Fresh figs are, for some people, a bit like balut. The difficulty has nothing to do with odor, which is of a slightly vinous honey. Rather, it has to do with the look and feel of a fresh fig being so far from what one normally associates with fruit. From the outside, a fresh fig looks and feels a bit like something squishy enclosed in a leather pouch. Unlike a banana skin, the fig peel can be eaten. The peel is not inconsequential, like the peel of a grape or a peach, and its thickness and unfruity slightly tough chewiness by contrast highlight the distinctly unfruity texture of the interior, a jamminess filled with tiny seeds, like what's left over from making seedless raspberry jam, perhaps. If you cut open a red-fleshed variety, you're liable to think of an organ meat before you think 'fruit'.
However, once you've put these considerations aside and eaten a couple of fresh figs, you may get to like the flavor, which will generally combine a strong element of honey with elements of tobacco, wood decaying or not, moist earth and, if ripe enough, wine. Then you can go back and start to explore the textures, colors and the structure of the fruit itself. The fig is an example of a composite fruit, really a lot of fruits in one package, like a pomegranate or pineapple. You can see this, as well as feel it, as you eat the jammy pulp.
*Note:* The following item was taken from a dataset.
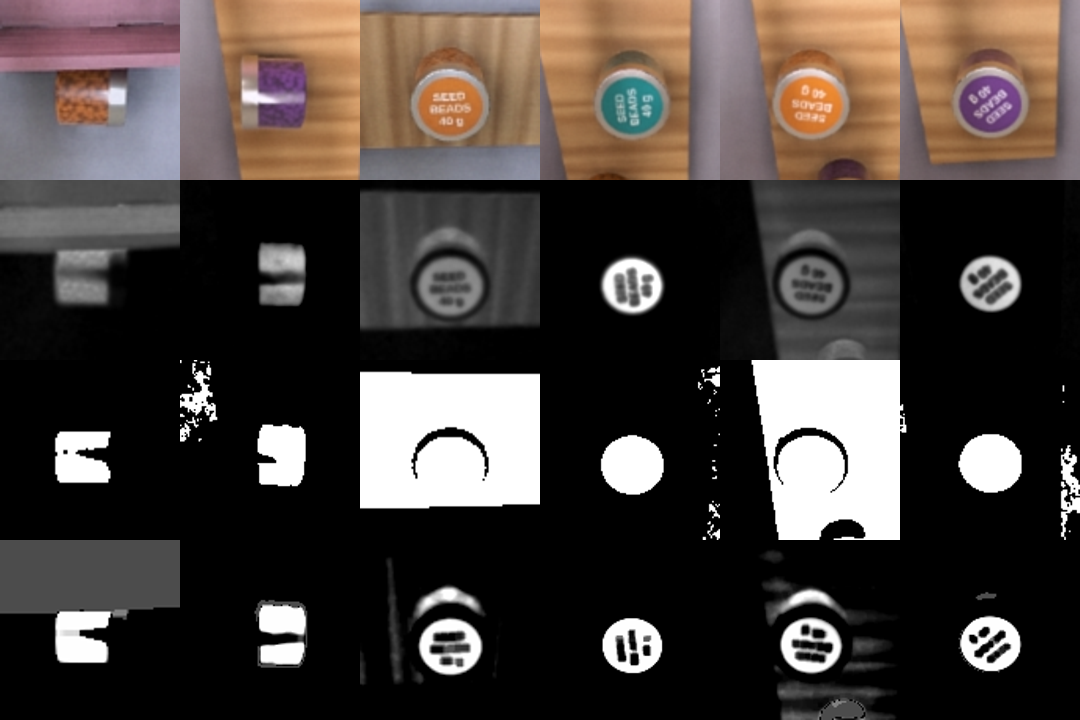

Figs, like pears, are useful in pretty much every course in a meal, from salads to savories to dessert, where they can be served raw with cheese and nuts, or as compote, in pastry dishes or ice cream. If you have some really ripe figs, you might scoop the pulp out into a bowl, add chopped slightly toasted walnuts and some very fine diced white onion. This can be used as a spread or 'dip' to accompany cheeses or other fruit, or as a sandwich or omelet filling, on its own or with cheese or more nuts. Add fine diced fresh or crushed dried hot peppers, and you have a sort of 'salsa'; use as above and to accompany other dishes.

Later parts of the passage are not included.